Finance Minister Yair Lapid, a member of Prime Minister Benjamin Netanyahu's security cabinet, told a conference hosted by the IDC Herzliya college near Tel Aviv that Israel should "build a coalition of sanity" in which Israeli intelligence "is part of the regional effort" against Islamic State, Lebanon's Hezbollah group and al-Qaeda.

'Common threat' of IS

Military advisors and foreign policy analysts such as Daniel Pipes, have for some time encouraged "Western governments to support the malign dictatorship of Bashar al-Assad" as a means to pushing rebel fighters back.

While global powers including the European Union and the US may not overtly ally with the Syrian government to fight IS militants in Syria, there is a possibility that countries will put their hands into Assad’s behind closed doors.

"Due to the common threat of ISIS there may be some kind of recognition behind the scenes that you may have to work quietly with your enemy’s enemy," said Gabrielle Rifkind, director Middle East programme at Oxford Research Group told MEE earlier this week.

This advice has also been extended by military advisors to the Israeli government as they see the Assad government as a more secure neighbour than the militant groups.

"It's in the Israeli interests that Assad control the Quneitra Gate again," Kobi Marom a reserve in the Israel army and research associate at the International Institute for Counter-Terrorism in Herzliya told DW News.

'Israelis prefer Assad'

"If you look at the polls today, Israelis prefer Assad when you see the threat of the Islamic radical groups."

According to DW News, Israel has hinted it is coordinating directly with Assad's forces but has avoided saying it outright. Marom suggested Israel had been working with the Syrian regime to coordinate air strikes on Quneitra, the newspaper said.

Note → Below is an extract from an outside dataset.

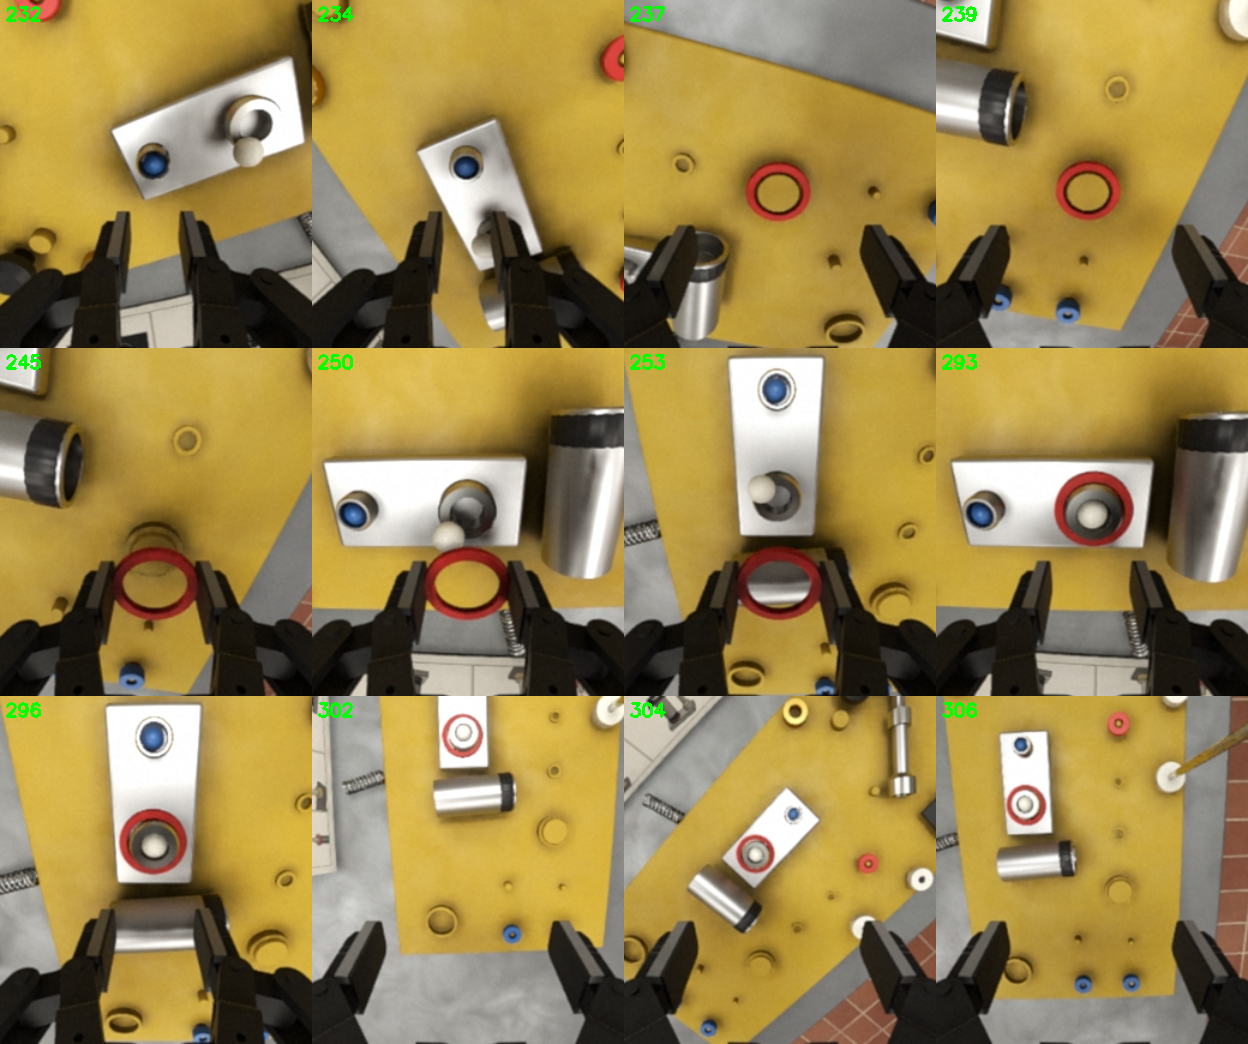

Senior fellow in the Program on Arab Politics at The Washington Institute, Andrew Tabler believes that although "Israel does not want the Assad regime to tactically win, along its frontier it [Israel] prefers [or] knows the Assad regime.”

On the other hand, "Israel doesn't know the jihadists very well and what their goals are. They are watching very closely," he added. 

The rebels in the Golan Heights include the Nusra Front as well as more moderate groups such as the Free Syrian Army, according to the Syrian Observatory for Human Rights said The Washington Post.

Tabler also confirmed to MEE that the main militant group in the Golan is the Nusra Front.

On the other hand however, there have been conflicting reports regarding the presence of the Islamic State in the Golan region.

"Overall the Israeli position is it prefers a heavier American military footprint in the region. Israel is part of the chorus of ‘weak Obama why isn’t he doing more’, because Israel’s position has always been in that direction," Levy told MEE.

On Wednesday, US President Barack Obama announced extended bombing raids against IS targets in Iraq and authorised them in Syria for the first time. He said the United States would work with regional allies to tackle the threat.

US Secretary of State John Kerry has been a Middle East tour to garner support for an international and regional coalition to fight IS militants. Israel has been actively supportive of the US-led international coalition.